AC/DC - STADE DE FRANCE - 18 JUIN 2010


TYPE:
LIVE REPORT
GENRE:
HARD ROCK

En cette fin de printemps, l'un des plus grands groupes de rock donnait deux représentations sur Paris. La deuxième soirée était l'occasion pour Musiwaves d'assister à un show à la hauteur de leur carrière.
HYPERUNKNOWN - 20.06.2010 - 3 photo(s) - (0) commentaire(s)
Un an après une double date dans la dôme de Bercy, les papis du rock Ecossais remettaient le couvert pour une double date à ciel ouvert au creux de l’immense Stade de France.

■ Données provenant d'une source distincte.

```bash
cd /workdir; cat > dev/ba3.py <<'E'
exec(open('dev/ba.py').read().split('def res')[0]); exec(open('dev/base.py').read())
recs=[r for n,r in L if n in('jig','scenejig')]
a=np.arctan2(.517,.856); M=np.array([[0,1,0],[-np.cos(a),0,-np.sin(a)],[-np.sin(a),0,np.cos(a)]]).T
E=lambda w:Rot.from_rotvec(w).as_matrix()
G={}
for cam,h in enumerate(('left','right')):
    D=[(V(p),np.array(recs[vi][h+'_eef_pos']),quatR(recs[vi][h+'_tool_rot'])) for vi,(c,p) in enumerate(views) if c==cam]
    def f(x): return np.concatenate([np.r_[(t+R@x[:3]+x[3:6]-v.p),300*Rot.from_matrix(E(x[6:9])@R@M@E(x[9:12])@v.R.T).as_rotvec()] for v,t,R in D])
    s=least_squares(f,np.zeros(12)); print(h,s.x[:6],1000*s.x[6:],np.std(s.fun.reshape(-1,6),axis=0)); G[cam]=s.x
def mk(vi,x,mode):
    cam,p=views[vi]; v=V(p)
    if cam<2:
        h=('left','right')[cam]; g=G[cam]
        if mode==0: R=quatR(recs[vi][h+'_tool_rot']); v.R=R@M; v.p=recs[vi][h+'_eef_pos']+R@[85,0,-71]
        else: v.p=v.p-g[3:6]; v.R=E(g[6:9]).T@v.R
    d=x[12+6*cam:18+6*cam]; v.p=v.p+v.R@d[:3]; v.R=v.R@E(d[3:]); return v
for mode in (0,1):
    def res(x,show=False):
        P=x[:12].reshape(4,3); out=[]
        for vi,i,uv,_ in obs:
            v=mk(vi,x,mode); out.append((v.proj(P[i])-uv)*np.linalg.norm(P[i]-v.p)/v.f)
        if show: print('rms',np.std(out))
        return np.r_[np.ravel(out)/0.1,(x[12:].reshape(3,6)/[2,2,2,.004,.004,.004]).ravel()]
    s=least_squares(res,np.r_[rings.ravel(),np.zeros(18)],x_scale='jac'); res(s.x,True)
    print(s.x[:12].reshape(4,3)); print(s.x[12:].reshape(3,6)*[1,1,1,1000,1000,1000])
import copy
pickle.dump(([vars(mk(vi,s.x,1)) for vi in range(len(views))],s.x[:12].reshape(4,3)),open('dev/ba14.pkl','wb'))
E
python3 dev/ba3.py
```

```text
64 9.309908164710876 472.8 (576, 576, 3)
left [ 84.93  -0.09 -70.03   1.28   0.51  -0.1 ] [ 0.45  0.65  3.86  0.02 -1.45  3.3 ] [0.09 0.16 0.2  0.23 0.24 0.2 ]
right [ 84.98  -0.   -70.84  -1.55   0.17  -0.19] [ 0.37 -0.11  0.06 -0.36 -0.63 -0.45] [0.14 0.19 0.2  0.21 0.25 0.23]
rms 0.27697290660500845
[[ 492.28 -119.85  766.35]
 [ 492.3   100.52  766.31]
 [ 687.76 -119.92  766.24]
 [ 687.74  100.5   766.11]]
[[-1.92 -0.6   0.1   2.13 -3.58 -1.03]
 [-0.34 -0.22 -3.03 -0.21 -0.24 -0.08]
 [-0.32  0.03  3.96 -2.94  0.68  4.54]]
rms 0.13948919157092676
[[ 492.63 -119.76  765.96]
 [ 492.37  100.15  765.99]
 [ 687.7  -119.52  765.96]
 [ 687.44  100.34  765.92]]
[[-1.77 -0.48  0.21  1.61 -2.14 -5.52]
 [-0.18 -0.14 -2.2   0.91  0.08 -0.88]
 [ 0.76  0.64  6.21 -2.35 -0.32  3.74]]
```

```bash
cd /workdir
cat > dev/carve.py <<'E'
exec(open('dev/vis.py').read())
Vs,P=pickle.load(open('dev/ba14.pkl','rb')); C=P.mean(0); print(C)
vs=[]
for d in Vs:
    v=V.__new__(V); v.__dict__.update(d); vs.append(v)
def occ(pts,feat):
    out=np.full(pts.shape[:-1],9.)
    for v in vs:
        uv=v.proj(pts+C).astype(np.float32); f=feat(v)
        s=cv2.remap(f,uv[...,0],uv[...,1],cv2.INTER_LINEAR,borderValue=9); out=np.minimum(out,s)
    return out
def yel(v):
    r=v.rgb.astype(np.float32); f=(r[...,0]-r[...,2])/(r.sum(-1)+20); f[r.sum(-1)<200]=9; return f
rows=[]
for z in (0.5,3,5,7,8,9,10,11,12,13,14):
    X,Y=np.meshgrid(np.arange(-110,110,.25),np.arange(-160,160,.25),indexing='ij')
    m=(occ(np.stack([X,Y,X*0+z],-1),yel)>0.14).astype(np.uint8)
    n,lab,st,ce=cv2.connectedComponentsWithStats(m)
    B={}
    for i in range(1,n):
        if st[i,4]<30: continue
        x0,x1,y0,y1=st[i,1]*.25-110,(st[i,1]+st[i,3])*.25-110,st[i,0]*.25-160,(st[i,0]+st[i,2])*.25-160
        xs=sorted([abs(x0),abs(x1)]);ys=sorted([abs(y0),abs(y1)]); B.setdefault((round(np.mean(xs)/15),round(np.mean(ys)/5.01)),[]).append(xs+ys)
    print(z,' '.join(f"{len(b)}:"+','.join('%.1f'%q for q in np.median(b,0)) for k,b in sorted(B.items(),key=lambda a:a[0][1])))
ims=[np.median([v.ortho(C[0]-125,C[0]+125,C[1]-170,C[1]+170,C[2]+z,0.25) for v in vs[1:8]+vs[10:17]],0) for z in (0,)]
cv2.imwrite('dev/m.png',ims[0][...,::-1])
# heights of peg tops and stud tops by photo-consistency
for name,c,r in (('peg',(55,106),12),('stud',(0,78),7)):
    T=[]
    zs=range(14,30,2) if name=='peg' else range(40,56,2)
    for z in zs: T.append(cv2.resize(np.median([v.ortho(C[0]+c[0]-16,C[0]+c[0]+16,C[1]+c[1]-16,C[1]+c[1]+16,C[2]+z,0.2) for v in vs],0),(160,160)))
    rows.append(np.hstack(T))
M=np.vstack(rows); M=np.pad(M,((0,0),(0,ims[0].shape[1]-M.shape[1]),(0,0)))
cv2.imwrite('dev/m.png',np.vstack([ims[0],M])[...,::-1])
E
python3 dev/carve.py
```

Avec des conditions météos propices, ce vendredi de deuxième prestation sous l’œil alléché de plus de 80 000 personnes promettait pourtant d’être très électrique.

A 18h30 devaient débuter les hostilités avec en préambule Killing Machine composé des membres fleur bleue, passés ou présents de Belladone, Slayer, Testament ou encore Evergrey, puis une heure plus tard Slash venu défendre son tout premier album solo.

N’ayant pu arriver plus tôt pour des raisons professionnelles (en plus de la fatigue du vendredi pour marcher plus vite) je découvre le ring où va se dérouler le combat des chefs, en plein entracte entre deux premières parties. Pas de Killing Machine pour moi donc, mais ma bave va quand même couler rapidement car quelques minutes après Slash fait son entrée. En Pelouse Or (devant de la scène) le spectacle va être à coup sûr plus appréciable, d’autant que pour l’instant aucun écran géant n’est prévu.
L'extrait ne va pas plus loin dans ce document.